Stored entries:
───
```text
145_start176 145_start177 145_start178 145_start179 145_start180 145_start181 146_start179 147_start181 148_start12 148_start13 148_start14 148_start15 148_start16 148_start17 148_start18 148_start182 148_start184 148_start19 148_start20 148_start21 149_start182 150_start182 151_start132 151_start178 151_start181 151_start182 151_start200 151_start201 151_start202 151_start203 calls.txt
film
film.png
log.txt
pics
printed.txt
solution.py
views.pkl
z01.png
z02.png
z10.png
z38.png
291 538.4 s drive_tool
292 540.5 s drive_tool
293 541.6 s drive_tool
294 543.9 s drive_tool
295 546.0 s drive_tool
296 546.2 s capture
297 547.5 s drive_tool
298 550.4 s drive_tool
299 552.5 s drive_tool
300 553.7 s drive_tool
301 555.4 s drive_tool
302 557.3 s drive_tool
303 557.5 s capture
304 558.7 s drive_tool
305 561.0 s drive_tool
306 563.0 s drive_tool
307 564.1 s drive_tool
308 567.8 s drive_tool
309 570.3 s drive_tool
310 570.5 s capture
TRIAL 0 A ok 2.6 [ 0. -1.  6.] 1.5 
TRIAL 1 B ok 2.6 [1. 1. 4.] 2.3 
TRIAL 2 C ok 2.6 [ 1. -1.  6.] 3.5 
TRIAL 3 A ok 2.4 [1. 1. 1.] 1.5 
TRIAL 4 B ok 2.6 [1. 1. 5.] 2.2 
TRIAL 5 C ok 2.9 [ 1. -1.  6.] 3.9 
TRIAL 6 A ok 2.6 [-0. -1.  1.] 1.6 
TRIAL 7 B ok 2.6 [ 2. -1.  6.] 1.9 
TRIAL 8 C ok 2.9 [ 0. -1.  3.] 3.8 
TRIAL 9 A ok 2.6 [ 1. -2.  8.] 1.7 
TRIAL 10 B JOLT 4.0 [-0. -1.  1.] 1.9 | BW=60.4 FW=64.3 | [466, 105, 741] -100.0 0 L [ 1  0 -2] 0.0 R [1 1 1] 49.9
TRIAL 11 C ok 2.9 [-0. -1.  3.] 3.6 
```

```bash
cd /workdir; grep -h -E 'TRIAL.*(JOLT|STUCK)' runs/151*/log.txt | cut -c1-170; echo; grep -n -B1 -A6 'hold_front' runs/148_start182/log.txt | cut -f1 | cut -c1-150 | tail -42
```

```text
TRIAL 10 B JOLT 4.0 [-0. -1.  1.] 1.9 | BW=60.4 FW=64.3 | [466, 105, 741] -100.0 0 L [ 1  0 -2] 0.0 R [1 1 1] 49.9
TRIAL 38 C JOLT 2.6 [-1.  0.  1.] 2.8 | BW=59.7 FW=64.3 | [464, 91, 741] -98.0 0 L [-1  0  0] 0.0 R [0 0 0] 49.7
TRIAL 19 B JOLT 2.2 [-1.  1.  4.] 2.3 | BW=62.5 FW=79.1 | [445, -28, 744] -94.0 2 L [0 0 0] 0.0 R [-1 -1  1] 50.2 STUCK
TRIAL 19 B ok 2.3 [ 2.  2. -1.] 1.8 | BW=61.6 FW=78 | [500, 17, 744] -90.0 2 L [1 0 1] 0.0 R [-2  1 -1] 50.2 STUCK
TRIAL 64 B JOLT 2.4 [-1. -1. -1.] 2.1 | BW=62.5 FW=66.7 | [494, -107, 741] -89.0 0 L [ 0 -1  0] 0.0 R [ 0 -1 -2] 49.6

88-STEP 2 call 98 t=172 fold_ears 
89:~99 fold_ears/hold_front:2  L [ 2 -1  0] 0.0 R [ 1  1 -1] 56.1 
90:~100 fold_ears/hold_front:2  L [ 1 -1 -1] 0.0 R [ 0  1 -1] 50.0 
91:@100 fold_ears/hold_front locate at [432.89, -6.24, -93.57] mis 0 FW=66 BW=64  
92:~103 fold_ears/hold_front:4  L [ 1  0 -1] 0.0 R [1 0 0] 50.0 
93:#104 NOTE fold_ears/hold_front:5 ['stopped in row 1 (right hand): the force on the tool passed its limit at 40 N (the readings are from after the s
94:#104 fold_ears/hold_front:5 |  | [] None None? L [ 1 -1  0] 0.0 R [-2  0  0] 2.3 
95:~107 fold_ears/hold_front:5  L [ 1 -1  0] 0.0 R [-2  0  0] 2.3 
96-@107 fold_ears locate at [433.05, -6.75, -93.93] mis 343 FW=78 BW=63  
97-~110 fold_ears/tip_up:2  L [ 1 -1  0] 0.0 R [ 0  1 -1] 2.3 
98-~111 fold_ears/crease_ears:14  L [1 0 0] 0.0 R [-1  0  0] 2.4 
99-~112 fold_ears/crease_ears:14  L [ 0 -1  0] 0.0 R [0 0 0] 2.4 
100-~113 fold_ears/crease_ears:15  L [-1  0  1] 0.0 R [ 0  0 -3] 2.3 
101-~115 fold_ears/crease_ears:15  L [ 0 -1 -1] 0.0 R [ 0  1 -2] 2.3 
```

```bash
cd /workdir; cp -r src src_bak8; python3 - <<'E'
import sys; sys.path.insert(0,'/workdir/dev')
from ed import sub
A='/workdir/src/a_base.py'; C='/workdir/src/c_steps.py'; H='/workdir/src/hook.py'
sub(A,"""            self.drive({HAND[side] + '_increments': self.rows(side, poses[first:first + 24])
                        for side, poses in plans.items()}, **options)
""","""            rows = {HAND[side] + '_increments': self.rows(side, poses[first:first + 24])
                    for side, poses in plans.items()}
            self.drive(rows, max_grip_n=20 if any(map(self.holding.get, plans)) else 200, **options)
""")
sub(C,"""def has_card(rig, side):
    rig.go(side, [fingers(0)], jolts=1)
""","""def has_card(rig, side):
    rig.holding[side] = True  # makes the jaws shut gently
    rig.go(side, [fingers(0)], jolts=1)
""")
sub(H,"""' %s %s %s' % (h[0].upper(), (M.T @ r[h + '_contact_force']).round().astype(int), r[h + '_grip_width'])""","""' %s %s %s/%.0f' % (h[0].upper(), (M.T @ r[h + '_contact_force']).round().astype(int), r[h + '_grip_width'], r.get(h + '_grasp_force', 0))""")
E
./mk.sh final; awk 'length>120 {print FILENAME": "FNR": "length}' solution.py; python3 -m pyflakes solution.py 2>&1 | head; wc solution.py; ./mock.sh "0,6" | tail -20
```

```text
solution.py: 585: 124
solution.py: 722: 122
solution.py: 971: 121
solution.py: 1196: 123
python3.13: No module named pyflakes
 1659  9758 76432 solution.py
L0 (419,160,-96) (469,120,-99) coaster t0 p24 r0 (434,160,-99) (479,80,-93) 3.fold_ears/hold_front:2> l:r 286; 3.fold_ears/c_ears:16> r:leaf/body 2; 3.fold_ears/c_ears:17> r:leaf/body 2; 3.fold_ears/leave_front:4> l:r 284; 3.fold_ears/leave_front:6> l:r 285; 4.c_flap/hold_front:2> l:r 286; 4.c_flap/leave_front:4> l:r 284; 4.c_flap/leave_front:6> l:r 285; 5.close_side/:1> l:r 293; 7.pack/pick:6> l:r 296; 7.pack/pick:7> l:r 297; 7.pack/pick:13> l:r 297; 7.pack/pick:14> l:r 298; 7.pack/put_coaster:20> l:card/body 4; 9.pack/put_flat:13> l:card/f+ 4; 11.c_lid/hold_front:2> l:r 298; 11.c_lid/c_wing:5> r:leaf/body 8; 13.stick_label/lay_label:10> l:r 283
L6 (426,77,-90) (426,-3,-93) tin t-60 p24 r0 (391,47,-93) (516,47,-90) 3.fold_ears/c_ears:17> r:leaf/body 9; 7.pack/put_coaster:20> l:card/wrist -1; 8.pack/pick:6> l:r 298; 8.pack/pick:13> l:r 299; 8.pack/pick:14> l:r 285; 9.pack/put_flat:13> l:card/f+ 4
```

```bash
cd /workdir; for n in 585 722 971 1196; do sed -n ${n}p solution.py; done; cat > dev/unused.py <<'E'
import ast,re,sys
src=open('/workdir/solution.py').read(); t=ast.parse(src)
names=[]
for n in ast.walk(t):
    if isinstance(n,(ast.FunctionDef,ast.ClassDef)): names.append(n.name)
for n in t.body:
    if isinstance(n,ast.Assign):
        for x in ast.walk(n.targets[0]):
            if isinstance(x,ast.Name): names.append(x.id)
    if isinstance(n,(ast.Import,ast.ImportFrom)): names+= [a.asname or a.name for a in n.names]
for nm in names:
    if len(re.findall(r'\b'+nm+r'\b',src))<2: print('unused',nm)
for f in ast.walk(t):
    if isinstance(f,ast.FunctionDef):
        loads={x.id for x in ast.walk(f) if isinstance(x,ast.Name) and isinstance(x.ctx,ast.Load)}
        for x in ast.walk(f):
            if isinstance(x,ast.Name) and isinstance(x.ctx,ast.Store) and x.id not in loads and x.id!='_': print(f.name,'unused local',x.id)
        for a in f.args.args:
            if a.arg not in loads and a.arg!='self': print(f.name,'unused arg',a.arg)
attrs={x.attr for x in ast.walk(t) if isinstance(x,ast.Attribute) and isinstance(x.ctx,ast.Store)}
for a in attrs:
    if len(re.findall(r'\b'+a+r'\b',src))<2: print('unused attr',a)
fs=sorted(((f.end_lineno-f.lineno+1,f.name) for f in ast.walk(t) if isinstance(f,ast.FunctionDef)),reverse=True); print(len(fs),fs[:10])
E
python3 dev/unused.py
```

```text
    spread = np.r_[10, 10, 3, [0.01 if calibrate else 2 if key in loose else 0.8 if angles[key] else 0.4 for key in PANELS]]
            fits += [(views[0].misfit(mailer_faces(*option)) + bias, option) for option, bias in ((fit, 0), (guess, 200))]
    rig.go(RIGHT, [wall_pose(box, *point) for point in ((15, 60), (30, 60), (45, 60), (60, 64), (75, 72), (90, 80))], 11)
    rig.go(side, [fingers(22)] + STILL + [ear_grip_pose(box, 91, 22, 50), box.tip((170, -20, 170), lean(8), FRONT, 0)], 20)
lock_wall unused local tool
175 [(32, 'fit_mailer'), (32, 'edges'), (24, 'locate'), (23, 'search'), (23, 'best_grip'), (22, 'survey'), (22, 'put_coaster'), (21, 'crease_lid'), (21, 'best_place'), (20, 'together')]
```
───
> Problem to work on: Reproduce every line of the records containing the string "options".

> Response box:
                        for side, poses in plans.items()}, **options)
            self.drive(rows, max_grip_n=20 if any(map(self.holding.get, plans)) else 200, **options)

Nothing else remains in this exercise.